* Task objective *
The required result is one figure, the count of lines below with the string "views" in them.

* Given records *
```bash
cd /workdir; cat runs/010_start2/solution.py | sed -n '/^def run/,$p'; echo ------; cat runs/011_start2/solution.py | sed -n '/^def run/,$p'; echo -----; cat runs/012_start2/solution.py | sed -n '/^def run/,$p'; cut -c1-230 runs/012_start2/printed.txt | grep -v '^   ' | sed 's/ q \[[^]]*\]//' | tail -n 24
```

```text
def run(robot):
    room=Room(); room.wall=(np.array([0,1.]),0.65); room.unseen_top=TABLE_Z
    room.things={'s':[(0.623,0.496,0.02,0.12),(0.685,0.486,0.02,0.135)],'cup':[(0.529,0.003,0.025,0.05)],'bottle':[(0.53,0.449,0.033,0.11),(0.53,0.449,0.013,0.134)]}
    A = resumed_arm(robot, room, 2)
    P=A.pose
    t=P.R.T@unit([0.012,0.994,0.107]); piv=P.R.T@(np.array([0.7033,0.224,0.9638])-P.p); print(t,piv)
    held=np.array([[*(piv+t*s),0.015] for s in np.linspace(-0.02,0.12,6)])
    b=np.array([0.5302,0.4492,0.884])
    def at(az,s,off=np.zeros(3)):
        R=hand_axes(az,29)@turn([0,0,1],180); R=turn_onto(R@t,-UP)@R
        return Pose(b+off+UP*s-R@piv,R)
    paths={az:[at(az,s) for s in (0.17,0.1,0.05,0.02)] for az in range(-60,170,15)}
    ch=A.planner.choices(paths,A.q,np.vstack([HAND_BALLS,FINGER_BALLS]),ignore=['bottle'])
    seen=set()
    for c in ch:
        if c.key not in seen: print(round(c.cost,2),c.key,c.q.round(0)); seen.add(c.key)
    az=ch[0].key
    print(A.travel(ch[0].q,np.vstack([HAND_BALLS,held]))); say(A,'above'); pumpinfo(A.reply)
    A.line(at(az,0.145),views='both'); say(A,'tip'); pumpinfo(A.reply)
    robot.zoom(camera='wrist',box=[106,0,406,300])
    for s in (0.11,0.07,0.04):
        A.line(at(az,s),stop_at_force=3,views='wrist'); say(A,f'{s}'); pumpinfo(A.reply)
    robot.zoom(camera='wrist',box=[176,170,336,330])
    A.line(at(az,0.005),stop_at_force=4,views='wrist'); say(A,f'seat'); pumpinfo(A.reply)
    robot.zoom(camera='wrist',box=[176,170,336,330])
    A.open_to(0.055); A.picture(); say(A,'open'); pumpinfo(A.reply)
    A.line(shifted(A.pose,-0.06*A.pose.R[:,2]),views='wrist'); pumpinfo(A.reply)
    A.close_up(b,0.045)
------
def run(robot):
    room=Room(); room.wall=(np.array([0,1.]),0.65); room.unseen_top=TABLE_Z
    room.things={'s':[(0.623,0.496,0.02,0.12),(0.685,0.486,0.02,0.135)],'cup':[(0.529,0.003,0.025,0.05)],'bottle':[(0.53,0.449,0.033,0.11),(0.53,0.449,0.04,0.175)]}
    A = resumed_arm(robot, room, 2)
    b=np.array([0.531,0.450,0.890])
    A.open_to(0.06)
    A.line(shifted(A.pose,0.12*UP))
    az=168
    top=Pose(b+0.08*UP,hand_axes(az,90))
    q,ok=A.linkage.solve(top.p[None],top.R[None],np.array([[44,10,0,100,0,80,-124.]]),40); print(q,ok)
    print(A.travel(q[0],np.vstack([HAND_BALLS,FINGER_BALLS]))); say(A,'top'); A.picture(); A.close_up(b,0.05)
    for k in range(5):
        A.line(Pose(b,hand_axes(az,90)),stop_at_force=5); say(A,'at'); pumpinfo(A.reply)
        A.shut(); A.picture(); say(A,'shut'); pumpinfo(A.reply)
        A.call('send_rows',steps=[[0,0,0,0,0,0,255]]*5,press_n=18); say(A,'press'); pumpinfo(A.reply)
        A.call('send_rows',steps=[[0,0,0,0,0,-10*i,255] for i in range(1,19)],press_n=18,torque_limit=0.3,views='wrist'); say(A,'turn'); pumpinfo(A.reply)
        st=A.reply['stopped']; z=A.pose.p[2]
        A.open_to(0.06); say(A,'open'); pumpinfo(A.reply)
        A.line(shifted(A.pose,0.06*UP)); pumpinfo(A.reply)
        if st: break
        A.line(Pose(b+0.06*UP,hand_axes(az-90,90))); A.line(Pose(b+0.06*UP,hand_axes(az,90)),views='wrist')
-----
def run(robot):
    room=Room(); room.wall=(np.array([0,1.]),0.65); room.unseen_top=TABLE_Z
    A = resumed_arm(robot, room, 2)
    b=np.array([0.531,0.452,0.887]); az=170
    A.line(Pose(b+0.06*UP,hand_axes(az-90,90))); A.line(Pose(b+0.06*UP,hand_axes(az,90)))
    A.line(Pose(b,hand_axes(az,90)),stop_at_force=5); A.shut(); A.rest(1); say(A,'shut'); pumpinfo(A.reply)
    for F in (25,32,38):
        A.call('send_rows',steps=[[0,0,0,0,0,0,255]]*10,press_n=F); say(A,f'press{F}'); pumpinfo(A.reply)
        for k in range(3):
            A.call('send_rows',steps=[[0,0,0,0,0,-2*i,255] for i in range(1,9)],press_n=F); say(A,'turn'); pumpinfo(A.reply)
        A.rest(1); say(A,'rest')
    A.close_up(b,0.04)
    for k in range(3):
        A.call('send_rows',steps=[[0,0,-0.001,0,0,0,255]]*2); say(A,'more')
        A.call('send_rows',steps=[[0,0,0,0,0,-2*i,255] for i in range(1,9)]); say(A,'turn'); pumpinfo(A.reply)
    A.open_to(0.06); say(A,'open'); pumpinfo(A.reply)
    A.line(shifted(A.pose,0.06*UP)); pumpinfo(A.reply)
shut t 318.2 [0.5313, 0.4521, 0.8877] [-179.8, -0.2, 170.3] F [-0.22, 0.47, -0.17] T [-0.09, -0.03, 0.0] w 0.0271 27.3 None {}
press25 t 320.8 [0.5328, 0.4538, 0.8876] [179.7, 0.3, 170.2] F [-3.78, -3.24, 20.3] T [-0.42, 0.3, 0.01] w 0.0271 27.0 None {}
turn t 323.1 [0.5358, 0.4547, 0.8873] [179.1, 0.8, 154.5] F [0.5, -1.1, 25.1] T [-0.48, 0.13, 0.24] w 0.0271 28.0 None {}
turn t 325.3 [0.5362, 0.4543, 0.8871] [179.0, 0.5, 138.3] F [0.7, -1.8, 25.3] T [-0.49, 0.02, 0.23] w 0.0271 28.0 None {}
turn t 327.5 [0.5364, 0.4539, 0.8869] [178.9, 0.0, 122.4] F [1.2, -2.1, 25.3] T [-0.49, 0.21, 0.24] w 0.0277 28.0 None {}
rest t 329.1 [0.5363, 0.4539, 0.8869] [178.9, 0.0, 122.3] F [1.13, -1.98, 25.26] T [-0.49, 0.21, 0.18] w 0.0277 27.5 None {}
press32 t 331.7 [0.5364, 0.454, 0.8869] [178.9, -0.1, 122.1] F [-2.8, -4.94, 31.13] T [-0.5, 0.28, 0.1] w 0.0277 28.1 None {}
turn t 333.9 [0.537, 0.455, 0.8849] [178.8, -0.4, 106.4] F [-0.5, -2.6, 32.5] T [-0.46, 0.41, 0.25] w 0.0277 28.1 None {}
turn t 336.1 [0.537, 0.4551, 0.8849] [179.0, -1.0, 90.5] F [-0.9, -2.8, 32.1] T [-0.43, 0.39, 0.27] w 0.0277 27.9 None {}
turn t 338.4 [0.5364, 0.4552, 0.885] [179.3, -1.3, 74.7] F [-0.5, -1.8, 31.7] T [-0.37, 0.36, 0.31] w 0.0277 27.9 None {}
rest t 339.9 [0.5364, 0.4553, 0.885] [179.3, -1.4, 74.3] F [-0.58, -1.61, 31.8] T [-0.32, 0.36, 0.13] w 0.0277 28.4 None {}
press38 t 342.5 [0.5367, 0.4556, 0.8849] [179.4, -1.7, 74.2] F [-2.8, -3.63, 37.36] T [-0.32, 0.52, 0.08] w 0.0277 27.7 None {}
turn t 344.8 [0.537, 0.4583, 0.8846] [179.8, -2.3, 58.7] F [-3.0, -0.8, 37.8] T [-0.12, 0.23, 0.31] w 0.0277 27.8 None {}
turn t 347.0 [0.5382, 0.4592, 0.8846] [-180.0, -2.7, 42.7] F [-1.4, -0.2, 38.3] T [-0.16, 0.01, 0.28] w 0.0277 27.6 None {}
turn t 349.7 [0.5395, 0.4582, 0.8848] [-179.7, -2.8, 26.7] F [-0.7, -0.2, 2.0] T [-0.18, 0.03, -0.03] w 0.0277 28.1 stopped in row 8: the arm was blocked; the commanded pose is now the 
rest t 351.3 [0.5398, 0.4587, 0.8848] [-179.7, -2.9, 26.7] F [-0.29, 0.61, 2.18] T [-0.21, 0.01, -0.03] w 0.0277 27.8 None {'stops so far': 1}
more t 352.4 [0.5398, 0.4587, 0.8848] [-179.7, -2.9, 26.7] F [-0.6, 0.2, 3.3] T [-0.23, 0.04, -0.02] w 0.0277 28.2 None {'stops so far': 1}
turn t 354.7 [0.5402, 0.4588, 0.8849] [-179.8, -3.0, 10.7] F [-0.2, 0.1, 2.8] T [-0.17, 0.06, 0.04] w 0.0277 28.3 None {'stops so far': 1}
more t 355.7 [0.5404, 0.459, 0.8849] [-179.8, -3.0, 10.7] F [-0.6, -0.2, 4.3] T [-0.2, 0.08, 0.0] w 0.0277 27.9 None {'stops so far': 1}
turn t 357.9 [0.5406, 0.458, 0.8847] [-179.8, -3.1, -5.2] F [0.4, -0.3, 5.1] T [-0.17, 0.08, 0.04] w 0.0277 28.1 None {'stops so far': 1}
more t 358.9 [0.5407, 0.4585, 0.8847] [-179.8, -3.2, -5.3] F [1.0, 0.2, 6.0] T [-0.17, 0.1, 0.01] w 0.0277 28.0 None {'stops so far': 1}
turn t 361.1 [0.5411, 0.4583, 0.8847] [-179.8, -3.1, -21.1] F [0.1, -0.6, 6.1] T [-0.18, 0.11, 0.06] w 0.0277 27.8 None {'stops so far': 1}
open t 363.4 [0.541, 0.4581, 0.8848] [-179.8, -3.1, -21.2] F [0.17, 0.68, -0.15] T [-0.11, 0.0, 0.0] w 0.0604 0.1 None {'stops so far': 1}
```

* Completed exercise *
6